Polysilicato-iron coagulant (PSI) is receiving attention in Japan as a substitute for aluminum-based coagulants. In the first part of this article, coagulation, sedimentation and filtration experiments were carried out using kaolin clay particles as the turbidizing material and four types of PSI with various molar ratios of polysilicic acid to ferric chloride (Si/Fe ratio). Results demonstrate that use of a PSI with a high Si/Fe ratio can cause a more dramatic decrease in treated water turbidity but a higher suction time ratio (STR) than when PACl is used. However, optimization by increasing the rapid agitation strength GR is found to greatly improve the STR. In addition, the series of filtration experiments verified that optimization of GR is greatly effective in controlling rapid increases in filter head loss, and also formation of a thin aging layer in the upper part of the filter bed by slow-start filtration is effective in improving filtered water turbidity over the entire filtration process.
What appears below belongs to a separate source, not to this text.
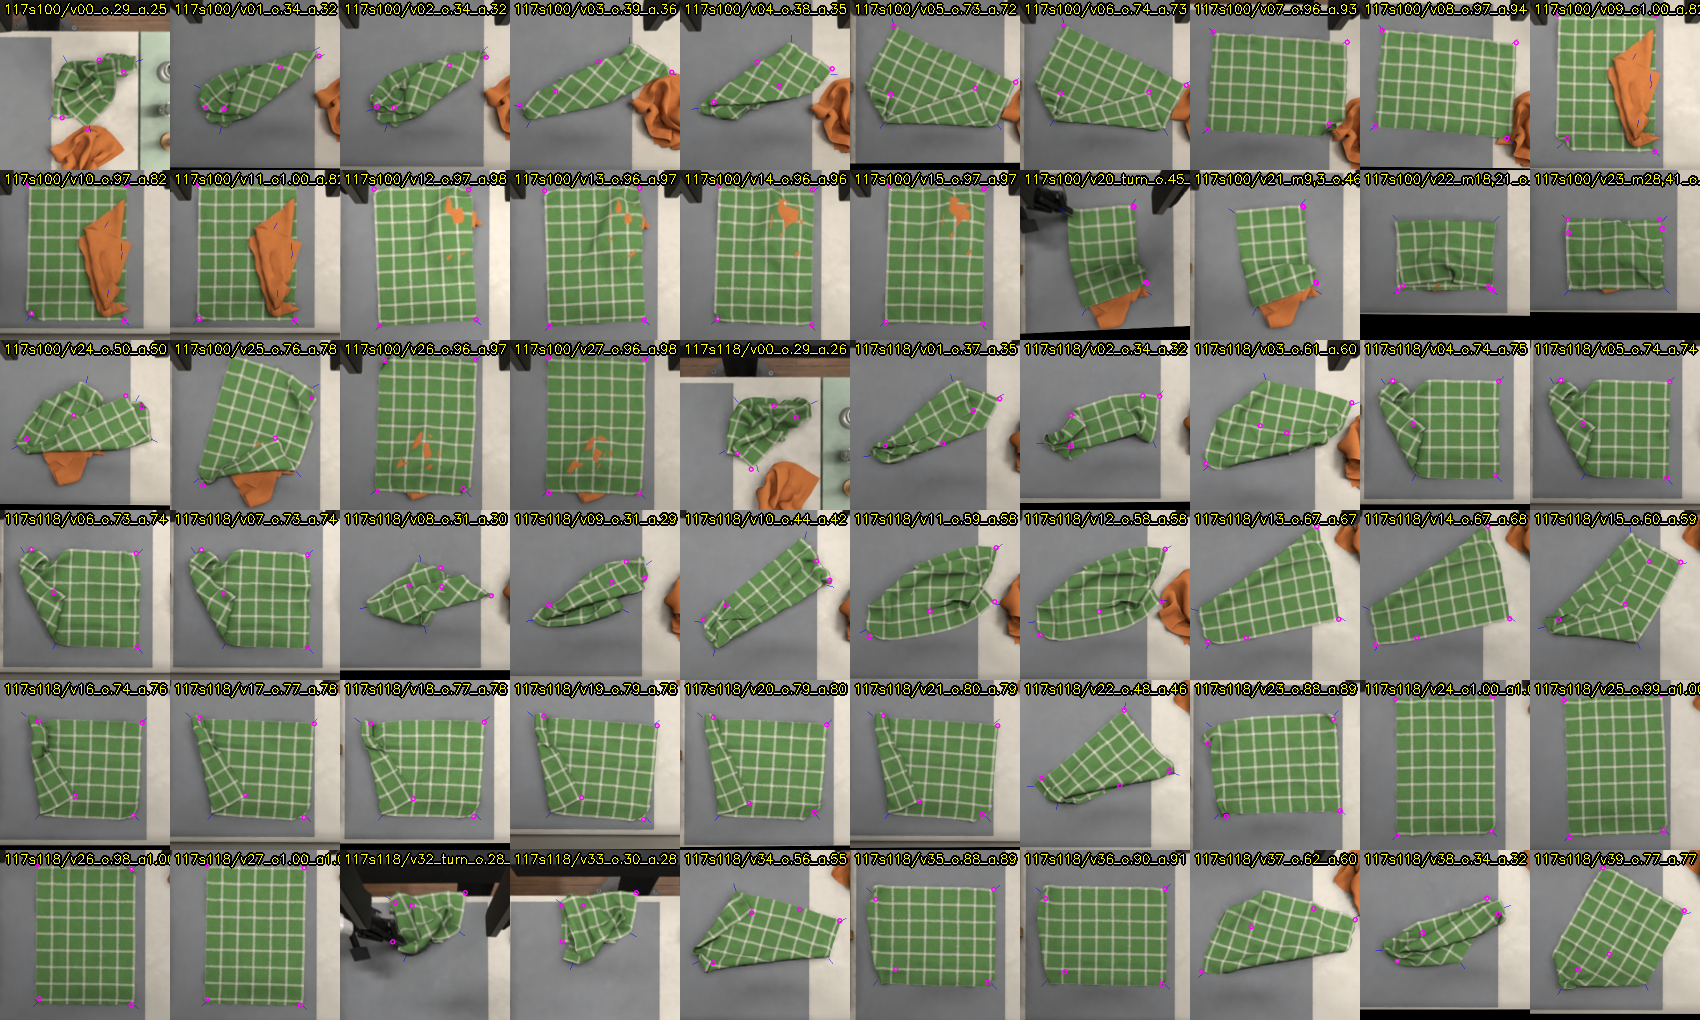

The second part of this article describes two innovative filtration techniques to increase the particle separation efficiency; (1) coagulant-coated filter medium by enhancing the electrical potential of the surface of the filter medium, and (2) coagulant dosing in influent by controlling the electrical potential of particles entering the filter layer. From the results of the various filtration experiments using a pilot plant, these two techniques were found to be very effective to reduce the effluent water turbidity from the start to the end of a filter run. Moreover, in the filtration experiments using these two methods simultaneously, higher removal efficiency of approximately 3-log (99.7%) was realized, resulting that the finished water turbidity was accordingly reduced to 0.004mg/L.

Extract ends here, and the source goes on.